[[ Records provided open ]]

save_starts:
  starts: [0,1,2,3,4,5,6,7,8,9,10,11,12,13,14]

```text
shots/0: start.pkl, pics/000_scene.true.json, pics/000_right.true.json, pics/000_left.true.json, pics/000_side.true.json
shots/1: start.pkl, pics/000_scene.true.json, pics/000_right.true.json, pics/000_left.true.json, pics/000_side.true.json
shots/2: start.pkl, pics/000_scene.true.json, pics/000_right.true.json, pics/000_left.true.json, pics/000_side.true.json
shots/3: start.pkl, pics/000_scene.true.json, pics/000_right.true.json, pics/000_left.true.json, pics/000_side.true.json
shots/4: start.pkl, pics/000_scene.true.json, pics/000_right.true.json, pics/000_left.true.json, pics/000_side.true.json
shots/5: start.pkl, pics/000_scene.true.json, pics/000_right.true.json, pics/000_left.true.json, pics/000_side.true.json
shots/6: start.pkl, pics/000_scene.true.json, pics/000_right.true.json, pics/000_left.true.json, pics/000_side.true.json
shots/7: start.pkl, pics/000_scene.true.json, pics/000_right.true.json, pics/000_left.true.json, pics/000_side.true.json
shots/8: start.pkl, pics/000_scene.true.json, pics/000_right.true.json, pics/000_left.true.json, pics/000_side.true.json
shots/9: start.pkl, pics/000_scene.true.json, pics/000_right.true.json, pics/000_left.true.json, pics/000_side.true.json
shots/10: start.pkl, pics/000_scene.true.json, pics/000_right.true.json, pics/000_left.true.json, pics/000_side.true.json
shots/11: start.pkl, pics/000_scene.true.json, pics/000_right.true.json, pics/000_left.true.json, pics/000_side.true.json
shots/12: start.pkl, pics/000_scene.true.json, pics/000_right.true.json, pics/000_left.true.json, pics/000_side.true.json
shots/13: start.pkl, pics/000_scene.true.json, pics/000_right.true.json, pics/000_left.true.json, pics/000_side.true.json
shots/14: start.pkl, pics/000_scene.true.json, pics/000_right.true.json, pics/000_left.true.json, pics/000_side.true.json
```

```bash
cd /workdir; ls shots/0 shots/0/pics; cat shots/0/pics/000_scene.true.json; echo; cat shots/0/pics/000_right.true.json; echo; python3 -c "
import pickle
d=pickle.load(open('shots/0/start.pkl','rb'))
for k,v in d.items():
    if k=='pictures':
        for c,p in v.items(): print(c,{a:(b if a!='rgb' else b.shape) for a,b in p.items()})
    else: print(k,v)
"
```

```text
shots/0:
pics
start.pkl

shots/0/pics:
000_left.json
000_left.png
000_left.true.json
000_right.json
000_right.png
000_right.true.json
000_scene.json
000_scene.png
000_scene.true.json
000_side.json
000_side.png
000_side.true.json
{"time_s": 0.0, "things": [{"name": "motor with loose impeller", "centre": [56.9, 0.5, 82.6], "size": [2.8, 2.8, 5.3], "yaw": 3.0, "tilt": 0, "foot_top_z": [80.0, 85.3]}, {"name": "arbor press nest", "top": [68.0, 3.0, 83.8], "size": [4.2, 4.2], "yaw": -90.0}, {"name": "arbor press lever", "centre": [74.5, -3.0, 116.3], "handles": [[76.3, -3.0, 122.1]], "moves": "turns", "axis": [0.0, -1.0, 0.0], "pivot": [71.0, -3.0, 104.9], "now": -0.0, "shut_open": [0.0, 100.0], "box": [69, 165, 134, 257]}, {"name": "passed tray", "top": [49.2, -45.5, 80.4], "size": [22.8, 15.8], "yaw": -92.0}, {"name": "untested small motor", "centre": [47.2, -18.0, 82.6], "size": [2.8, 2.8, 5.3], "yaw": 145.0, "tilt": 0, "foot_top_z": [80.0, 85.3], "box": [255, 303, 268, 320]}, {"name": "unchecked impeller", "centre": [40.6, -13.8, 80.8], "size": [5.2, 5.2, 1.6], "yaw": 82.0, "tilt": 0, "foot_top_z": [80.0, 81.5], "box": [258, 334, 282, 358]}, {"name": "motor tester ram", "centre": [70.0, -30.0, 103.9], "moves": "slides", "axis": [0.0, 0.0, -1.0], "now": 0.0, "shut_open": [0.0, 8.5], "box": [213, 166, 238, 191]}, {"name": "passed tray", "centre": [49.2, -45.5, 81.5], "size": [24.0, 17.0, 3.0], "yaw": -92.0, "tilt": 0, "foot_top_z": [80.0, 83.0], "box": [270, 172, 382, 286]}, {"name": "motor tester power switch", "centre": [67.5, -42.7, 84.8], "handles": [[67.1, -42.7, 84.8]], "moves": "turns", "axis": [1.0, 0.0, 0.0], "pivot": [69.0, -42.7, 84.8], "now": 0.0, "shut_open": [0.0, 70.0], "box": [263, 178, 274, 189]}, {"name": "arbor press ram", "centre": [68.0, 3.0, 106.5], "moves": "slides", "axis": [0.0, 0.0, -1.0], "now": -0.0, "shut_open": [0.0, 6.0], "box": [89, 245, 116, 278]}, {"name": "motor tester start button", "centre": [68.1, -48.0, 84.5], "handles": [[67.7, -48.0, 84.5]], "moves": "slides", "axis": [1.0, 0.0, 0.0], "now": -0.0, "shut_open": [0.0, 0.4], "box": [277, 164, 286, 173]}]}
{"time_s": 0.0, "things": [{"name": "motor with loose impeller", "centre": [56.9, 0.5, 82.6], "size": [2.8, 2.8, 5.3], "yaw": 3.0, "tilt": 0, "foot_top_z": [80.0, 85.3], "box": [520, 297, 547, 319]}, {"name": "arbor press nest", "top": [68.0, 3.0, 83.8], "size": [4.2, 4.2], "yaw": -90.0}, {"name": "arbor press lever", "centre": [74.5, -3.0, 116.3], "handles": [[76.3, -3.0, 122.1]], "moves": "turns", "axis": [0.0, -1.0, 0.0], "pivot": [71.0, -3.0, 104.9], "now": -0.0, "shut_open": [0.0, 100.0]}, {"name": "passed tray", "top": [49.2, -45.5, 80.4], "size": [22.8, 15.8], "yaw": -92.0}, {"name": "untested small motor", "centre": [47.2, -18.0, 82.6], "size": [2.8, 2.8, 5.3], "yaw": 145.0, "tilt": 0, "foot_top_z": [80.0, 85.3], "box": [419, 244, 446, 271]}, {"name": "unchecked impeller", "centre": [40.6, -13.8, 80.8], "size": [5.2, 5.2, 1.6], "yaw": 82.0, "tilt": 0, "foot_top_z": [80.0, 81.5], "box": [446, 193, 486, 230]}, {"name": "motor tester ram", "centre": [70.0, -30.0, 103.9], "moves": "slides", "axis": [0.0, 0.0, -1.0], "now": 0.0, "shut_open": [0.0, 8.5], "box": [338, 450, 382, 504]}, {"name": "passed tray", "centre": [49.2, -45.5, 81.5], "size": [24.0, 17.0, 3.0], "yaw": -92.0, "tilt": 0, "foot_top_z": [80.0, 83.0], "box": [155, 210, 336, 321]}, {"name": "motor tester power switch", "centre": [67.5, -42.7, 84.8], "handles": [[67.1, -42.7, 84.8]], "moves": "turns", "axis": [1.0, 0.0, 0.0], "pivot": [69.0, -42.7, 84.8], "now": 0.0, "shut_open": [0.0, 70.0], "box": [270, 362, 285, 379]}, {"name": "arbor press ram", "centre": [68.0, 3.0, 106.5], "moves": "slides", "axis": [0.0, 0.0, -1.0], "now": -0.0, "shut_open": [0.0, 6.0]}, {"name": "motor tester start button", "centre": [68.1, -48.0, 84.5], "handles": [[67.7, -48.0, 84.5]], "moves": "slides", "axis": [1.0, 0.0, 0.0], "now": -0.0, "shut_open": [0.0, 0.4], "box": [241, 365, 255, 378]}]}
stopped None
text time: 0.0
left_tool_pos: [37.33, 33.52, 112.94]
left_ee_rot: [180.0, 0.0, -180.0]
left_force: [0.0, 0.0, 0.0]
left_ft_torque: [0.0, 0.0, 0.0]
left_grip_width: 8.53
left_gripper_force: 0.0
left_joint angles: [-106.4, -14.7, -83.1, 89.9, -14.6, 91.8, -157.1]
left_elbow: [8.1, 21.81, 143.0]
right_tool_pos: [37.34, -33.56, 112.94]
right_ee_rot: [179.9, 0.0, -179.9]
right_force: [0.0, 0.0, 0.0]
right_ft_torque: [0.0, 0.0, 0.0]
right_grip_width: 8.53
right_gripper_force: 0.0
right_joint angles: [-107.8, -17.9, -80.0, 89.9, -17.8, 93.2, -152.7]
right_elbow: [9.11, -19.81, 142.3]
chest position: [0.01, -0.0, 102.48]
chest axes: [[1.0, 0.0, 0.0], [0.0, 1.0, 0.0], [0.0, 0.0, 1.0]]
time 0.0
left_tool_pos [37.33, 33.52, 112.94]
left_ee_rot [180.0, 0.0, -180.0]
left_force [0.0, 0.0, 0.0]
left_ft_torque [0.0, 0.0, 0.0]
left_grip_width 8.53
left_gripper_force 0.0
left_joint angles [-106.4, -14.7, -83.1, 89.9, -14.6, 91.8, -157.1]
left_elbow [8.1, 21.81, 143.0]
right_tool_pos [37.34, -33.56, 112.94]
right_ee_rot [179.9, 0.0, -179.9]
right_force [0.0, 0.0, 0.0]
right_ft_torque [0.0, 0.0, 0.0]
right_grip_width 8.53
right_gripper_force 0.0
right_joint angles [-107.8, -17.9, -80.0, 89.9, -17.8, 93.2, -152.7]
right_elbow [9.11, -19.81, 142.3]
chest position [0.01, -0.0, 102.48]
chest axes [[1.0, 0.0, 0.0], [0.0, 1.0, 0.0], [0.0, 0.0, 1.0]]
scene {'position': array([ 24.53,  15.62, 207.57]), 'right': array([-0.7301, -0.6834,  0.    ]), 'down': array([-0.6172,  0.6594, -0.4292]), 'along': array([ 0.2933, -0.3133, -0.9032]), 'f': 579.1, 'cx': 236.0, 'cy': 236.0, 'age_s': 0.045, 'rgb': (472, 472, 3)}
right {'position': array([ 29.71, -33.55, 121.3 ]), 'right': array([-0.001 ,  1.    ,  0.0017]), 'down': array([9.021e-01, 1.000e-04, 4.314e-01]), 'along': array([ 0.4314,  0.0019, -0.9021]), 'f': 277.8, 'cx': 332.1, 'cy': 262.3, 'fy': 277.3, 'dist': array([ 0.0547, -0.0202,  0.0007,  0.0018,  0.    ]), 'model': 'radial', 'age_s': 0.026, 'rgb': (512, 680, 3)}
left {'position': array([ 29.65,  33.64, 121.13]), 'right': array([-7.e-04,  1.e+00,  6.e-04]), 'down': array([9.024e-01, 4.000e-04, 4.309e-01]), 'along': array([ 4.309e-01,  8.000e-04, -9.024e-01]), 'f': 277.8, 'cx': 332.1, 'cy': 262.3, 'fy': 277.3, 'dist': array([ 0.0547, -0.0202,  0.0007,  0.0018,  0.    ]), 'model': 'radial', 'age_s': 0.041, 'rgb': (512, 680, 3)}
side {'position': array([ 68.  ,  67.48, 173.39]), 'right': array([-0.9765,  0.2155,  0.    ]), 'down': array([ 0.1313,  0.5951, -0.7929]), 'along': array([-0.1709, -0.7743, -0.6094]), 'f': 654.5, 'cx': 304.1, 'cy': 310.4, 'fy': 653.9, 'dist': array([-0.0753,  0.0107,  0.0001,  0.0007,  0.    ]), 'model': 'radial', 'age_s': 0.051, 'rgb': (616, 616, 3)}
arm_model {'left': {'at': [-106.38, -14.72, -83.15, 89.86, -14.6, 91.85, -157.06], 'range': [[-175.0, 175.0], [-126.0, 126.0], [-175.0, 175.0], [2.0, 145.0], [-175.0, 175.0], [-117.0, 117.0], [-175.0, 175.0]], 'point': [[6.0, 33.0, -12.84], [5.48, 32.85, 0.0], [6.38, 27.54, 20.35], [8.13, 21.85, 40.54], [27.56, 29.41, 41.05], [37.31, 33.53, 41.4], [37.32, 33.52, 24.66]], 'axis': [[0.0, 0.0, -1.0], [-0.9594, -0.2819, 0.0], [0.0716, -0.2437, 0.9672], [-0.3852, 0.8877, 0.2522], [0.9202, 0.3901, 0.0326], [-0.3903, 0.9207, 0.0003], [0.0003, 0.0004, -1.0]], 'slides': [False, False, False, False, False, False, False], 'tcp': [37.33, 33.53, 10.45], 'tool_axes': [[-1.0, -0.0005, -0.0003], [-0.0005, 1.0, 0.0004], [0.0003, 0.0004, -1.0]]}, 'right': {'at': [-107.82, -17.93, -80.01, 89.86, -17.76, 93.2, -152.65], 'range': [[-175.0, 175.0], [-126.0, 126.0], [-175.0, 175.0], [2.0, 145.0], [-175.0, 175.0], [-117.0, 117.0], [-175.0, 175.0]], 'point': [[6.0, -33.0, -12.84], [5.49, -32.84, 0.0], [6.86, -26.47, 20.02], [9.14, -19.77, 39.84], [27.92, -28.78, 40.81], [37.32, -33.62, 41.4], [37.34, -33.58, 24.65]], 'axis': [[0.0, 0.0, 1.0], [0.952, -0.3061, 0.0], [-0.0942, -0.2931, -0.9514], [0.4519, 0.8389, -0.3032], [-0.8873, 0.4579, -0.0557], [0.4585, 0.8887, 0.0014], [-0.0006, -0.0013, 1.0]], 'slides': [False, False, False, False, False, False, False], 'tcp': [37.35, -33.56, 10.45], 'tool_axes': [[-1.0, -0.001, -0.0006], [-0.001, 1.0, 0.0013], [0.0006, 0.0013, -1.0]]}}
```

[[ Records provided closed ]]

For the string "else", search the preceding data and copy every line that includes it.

        for c,p in v.items(): print(c,{a:(b if a!='rgb' else b.shape) for a,b in p.items()})
    else: print(k,v)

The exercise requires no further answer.